24 июня 1827 года оттуда последовал новый политический шаг. Российский посол в Лондоне князь Ливен, французский посол принц Полиньяк и британский министр виконт Дублей по настоянию Ливена, подписали тройственный договор в защиту греческой независимости.

Особая статья этого договора гласила о том, что Турция дается всего месяц на заключение перемирия с греками. В противном случае союзники обязывались послать в Средиземное море свои эскадры, дабы воспрепятствовать дальнейшей переброске в Пелопонес свежих египетских войск. И хотя Дублей с Полиньяком уговорили Ливена применительно к эскадрам, употребить фразу "ограничиться наблюдением", главное было достигнуто.

Больше других перечитывал присланный документ французский король Карл Десятый.

Наварин (Собрание сочинений) - i_025.jpg

Александр Иванович Рибопьер

Сын дофина Людовика, граф д, Артуа (этот титул носил Карл до коронации) большую часть своей жизни провел в эмиграции, спасаясь от якобинской гильотины. После отречения Наполеона он вернулся во Францию, а после смерти своего старшего брата Людовика Восемнадцатого, стал королем. В молодости будущий король отличался беспутством, но затем стал ревнителем самой строгой нравственности. Карла, по свидетельству современников, отличали изящные манеры, придворная элегантность и весьма ограниченный ум.

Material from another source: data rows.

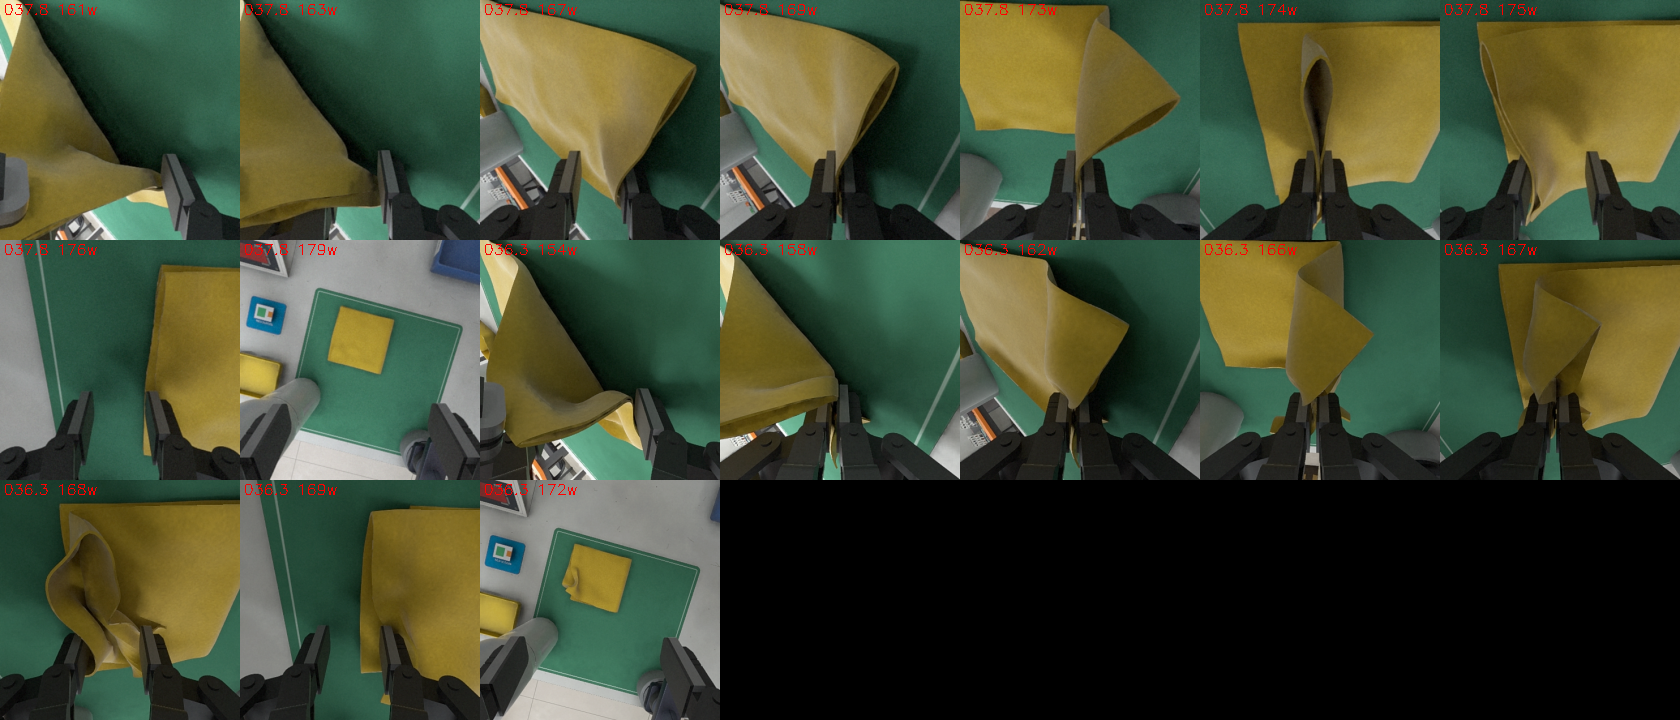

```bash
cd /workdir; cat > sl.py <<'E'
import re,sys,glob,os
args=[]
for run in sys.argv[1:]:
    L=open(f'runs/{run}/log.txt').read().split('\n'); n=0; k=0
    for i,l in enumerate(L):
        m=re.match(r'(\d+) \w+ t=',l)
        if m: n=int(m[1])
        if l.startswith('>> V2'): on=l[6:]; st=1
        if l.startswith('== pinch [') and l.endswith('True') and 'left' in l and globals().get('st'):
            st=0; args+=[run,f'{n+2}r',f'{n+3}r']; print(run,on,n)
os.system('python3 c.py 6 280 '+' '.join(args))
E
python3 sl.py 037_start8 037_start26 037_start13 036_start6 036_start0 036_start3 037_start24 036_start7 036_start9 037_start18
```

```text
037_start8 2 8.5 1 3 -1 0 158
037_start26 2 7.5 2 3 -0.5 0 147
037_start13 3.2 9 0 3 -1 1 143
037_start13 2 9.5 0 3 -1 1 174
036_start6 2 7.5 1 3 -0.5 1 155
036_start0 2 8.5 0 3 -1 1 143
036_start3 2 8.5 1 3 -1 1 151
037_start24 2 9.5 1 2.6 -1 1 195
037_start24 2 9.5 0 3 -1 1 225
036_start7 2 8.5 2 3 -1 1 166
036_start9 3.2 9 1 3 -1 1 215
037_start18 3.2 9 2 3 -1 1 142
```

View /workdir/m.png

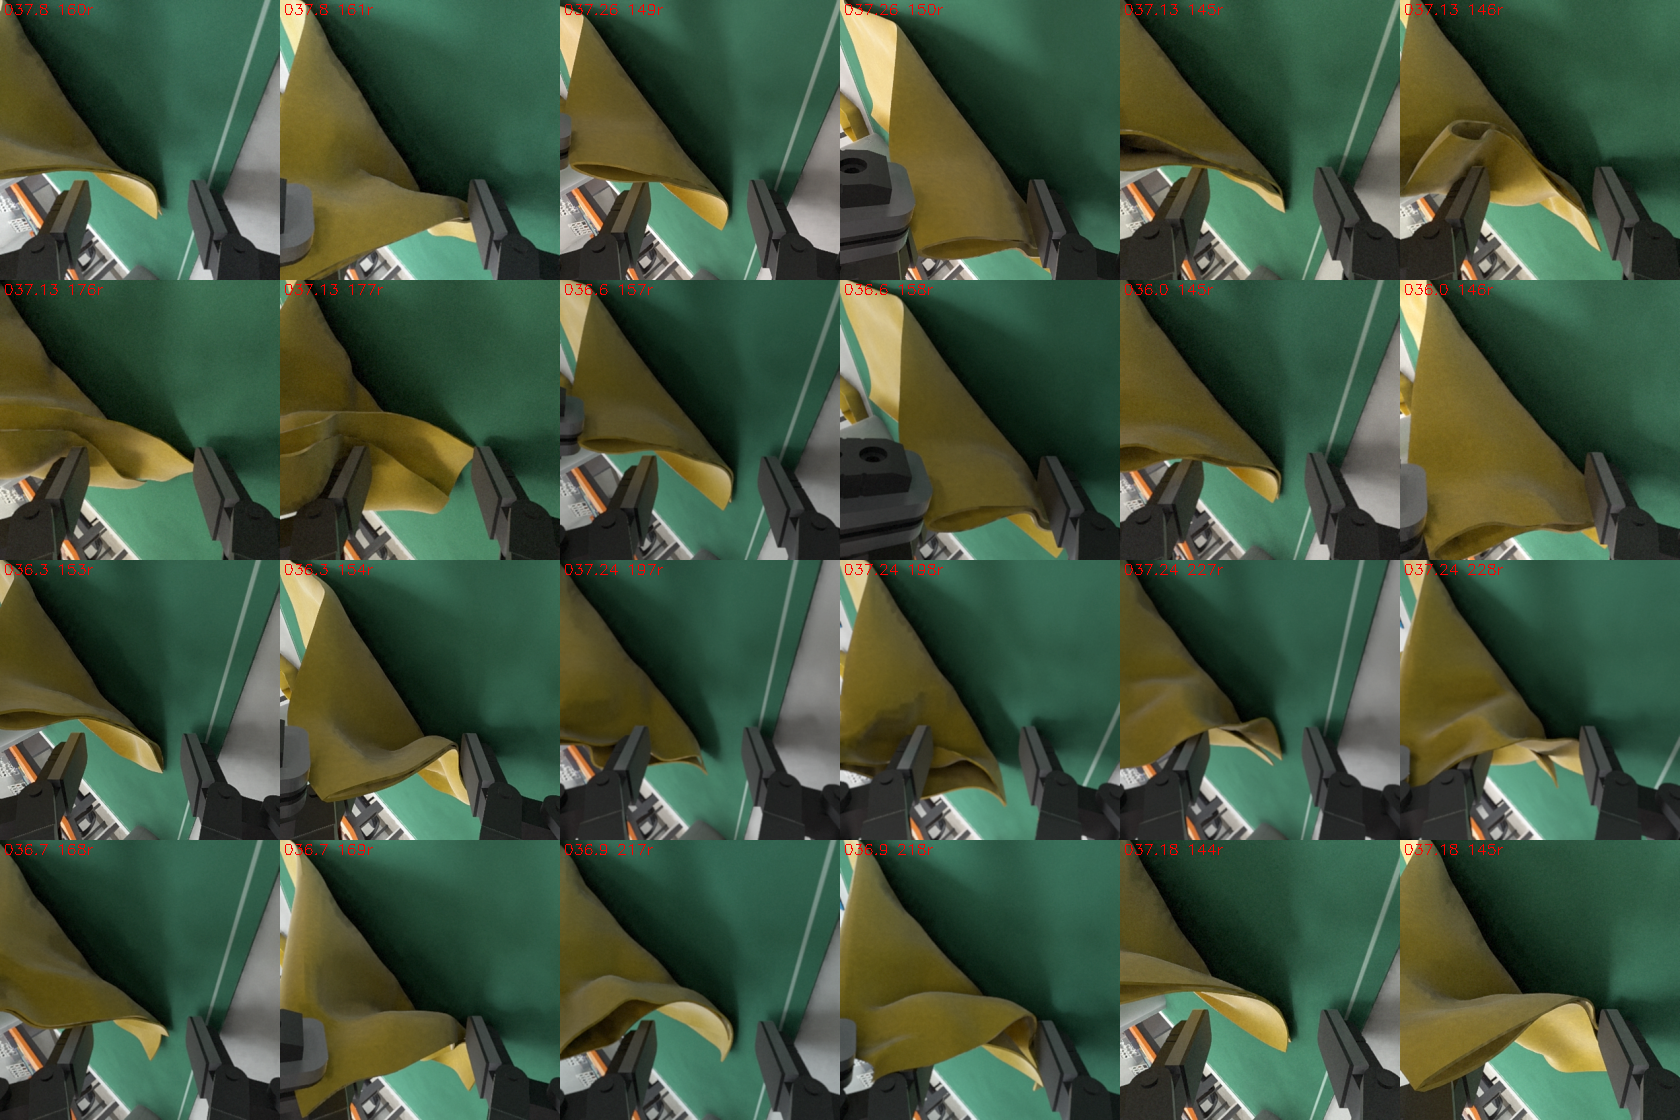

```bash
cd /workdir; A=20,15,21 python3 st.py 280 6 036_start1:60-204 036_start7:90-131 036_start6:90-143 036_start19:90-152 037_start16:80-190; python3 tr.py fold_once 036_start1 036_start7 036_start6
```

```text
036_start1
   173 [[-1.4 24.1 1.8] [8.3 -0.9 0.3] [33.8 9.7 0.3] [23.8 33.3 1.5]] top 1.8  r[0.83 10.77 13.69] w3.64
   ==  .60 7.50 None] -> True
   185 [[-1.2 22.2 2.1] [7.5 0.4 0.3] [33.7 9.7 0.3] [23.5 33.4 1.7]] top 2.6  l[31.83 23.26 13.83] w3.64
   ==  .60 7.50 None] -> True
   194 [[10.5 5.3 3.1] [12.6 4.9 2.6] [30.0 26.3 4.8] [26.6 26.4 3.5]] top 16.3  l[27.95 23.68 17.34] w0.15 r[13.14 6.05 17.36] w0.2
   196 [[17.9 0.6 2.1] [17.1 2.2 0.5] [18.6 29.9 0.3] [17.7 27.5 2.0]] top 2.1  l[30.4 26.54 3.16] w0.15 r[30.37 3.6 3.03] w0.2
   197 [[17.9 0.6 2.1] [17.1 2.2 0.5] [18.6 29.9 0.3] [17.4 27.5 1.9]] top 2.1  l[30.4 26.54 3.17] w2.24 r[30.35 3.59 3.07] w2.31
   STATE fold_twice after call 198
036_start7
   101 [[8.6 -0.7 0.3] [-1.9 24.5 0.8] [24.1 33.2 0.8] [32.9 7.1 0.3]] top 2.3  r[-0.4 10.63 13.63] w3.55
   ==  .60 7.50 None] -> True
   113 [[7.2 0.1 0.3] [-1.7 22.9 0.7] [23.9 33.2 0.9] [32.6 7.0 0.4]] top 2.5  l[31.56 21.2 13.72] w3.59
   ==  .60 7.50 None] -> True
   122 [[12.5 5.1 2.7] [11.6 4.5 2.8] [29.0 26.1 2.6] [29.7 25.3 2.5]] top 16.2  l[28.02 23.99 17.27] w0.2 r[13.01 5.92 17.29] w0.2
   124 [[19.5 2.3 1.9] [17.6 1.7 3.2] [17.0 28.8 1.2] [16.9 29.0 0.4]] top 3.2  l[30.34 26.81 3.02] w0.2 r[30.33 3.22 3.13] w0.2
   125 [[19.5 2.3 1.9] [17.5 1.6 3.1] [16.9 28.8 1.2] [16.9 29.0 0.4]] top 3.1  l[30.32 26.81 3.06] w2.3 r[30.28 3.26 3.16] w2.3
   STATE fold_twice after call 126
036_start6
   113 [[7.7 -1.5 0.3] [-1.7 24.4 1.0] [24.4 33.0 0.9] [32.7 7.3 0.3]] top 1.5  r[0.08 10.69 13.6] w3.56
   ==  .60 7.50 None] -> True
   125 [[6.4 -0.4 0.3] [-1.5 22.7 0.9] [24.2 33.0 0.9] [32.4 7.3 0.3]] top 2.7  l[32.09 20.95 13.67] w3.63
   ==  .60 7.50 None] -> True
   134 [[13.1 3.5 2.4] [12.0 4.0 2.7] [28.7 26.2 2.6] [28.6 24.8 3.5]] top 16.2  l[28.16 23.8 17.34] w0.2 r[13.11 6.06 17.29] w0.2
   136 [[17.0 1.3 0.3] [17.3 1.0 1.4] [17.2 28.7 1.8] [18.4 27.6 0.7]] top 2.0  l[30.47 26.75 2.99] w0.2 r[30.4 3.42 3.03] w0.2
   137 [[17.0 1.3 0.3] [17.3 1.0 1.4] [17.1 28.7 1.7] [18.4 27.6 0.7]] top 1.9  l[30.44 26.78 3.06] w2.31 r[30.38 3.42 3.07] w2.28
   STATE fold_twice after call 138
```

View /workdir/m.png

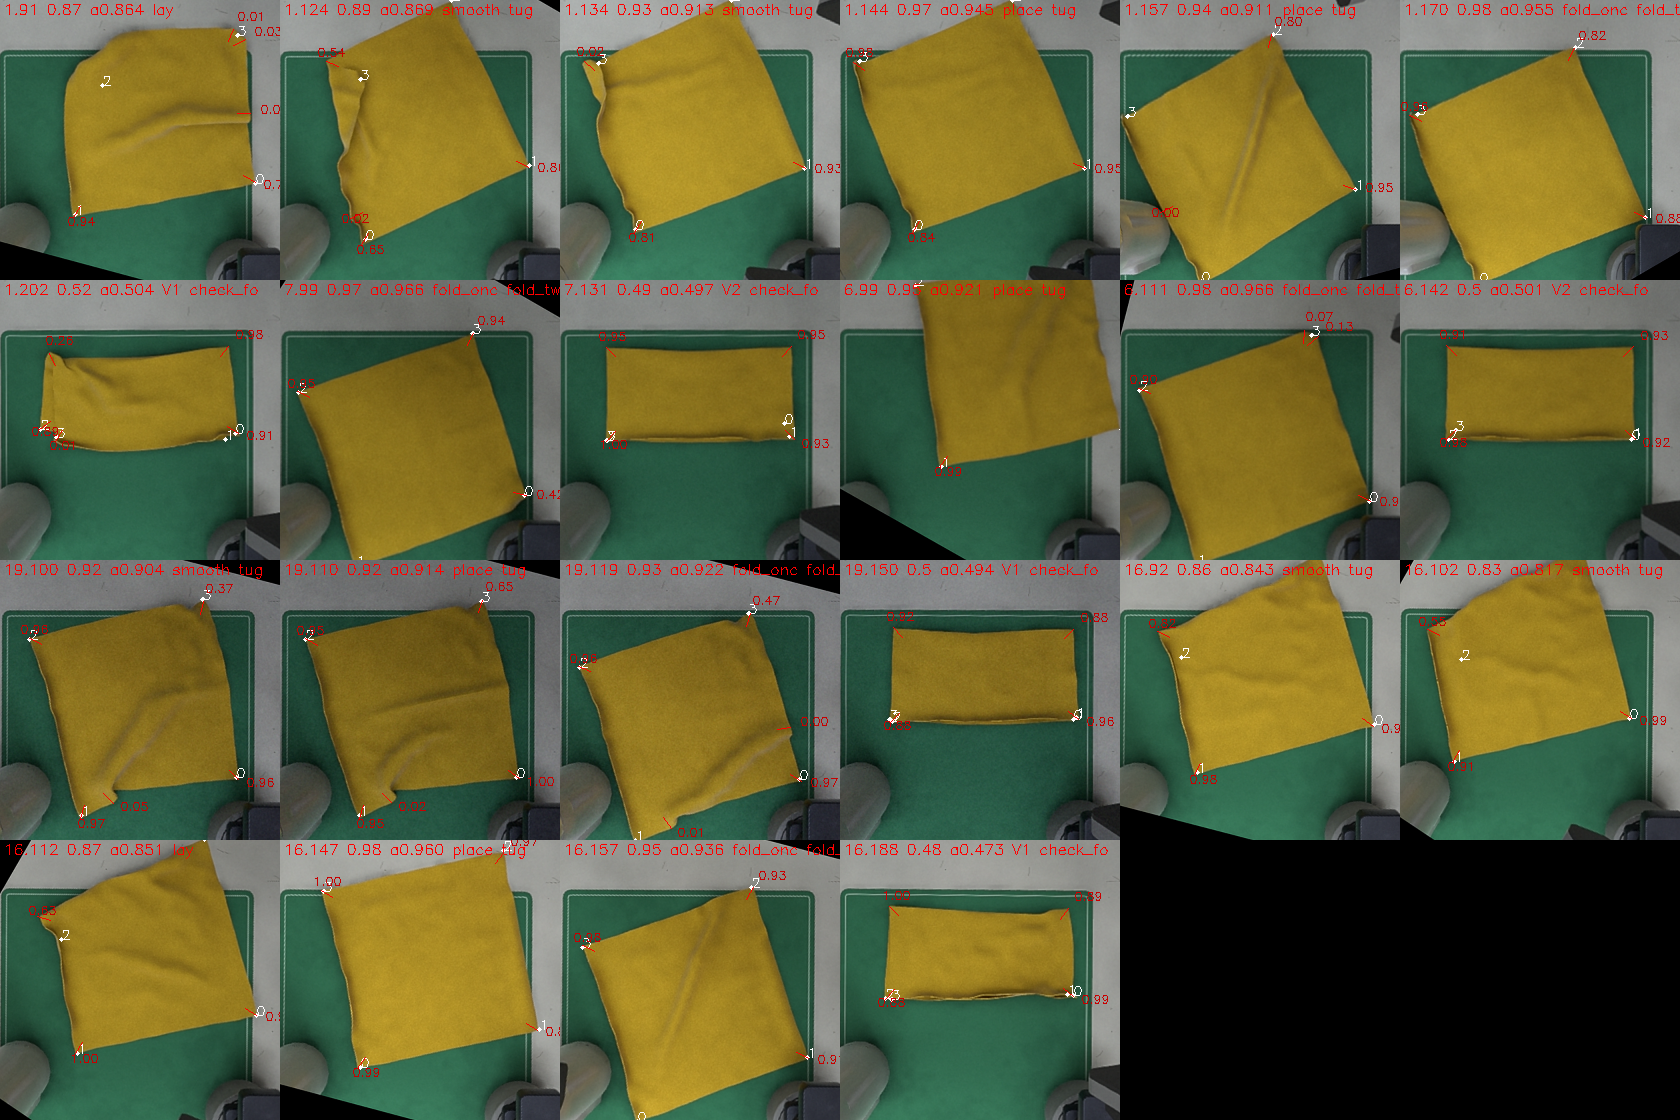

Вот и теперь, листая присланные бумаги, король с напряжением силился понять, не прогадал ли он?

– Разумеется, ослабление Стамбула даст наш шанс вернуть влияние в Египте, – рассуждал осторожный "бурбон" в кругу своего кабинета. – Но ведь с ослаблением Стамбула, усиливают свои позиции Англия с Россией! Вот и австрийский посол умоляет меня не торопиться исполнять все параграфы Лондонского договора. Думаю, что мы пока ограничимся лишь общими обещаниями!

– Вы правы, ваше величество! – склонили головы министры. – На кону слишком много и игра должна быть беспроигрышна!